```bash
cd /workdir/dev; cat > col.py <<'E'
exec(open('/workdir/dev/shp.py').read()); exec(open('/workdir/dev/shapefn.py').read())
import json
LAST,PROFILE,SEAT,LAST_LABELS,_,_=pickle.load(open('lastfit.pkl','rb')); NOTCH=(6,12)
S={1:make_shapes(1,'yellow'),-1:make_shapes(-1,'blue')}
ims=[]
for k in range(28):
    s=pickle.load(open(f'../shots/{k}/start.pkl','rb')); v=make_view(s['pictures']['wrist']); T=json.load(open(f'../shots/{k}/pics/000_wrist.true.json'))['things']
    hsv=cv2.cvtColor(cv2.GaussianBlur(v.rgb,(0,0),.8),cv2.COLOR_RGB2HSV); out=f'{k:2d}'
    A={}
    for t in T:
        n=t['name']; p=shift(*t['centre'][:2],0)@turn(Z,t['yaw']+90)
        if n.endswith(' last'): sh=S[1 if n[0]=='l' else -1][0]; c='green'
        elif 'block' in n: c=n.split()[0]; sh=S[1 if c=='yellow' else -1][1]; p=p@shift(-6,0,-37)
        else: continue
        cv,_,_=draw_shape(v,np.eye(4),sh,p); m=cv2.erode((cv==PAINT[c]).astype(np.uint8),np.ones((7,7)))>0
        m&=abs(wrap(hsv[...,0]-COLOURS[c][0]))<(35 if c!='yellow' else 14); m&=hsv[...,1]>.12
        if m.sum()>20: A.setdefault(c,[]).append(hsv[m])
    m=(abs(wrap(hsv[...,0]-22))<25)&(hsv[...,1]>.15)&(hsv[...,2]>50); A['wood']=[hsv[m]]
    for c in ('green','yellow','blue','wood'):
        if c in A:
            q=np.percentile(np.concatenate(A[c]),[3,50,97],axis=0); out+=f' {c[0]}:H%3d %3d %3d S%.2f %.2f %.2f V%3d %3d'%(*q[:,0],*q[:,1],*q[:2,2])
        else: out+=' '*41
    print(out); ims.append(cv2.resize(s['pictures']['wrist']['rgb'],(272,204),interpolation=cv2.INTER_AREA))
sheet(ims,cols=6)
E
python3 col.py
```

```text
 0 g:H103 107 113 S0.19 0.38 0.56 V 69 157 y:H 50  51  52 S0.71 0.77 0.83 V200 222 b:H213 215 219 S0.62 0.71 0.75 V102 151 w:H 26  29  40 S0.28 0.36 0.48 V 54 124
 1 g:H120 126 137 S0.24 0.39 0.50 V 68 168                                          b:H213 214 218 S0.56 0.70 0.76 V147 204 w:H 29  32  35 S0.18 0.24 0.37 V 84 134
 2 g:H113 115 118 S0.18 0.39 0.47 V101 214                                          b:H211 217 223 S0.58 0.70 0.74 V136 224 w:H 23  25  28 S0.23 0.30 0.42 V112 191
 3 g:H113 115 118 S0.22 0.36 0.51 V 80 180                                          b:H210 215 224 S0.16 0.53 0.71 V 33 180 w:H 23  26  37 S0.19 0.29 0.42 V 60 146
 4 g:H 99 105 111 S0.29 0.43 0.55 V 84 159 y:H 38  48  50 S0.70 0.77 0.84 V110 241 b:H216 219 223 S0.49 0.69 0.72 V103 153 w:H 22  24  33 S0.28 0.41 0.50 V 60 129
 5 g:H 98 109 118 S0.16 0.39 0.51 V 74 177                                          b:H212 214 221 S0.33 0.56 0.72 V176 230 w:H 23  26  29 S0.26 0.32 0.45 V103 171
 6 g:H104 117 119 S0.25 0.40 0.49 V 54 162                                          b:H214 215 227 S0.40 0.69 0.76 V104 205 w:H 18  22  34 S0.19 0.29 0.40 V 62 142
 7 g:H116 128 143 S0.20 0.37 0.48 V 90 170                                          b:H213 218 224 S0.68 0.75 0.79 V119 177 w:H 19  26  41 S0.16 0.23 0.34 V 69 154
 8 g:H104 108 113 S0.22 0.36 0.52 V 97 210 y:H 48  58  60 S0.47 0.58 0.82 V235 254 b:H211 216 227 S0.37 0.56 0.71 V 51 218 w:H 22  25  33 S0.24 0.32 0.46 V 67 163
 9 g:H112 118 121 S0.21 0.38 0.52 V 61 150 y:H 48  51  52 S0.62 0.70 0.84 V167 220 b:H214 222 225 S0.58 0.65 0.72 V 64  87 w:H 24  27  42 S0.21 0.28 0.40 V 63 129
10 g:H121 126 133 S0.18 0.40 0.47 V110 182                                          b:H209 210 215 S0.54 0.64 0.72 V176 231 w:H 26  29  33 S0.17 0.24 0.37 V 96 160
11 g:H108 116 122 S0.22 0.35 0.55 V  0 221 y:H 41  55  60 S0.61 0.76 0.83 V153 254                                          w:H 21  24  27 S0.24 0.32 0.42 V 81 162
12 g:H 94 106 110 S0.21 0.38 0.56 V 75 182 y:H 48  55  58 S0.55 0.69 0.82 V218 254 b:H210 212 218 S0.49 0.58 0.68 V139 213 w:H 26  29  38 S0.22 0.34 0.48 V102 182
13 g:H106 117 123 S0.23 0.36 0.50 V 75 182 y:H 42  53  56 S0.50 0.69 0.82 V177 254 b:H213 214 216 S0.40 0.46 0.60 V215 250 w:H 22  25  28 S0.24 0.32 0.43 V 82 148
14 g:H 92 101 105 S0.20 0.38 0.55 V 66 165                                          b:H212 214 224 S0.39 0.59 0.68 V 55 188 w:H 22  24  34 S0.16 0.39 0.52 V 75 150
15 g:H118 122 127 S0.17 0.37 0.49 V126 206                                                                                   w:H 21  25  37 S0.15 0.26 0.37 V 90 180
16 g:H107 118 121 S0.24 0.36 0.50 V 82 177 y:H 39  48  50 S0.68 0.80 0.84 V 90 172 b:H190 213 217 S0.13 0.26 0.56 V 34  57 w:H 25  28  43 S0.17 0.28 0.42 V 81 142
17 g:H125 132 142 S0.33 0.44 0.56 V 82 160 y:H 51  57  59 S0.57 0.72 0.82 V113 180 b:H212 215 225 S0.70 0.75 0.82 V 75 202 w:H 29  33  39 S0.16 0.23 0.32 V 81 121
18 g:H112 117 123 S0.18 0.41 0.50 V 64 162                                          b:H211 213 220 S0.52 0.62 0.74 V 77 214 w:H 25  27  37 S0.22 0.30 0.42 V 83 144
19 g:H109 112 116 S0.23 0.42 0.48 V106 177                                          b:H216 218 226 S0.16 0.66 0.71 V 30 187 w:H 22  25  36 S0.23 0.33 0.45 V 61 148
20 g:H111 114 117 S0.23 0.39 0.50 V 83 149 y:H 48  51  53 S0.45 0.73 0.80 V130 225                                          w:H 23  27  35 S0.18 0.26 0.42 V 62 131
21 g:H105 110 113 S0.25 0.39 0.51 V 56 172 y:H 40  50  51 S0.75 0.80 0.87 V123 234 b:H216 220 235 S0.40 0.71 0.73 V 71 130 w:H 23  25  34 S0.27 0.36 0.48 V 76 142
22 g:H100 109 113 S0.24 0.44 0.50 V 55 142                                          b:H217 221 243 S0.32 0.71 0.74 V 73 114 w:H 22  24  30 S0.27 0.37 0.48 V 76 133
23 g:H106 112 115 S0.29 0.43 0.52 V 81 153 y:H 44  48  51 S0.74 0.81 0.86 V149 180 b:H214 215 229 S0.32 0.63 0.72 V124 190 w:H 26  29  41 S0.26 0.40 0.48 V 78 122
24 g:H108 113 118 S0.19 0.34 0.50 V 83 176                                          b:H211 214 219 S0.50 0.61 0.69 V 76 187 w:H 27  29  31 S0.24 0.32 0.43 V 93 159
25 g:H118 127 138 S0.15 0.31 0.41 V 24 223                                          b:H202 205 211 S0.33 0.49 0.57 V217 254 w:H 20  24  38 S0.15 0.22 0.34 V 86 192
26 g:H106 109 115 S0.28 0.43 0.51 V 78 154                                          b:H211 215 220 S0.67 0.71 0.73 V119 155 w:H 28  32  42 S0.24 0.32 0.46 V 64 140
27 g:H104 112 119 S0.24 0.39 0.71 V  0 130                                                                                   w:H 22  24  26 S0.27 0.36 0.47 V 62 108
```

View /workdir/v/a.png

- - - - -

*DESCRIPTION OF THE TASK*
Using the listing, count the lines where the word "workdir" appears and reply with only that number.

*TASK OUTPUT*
3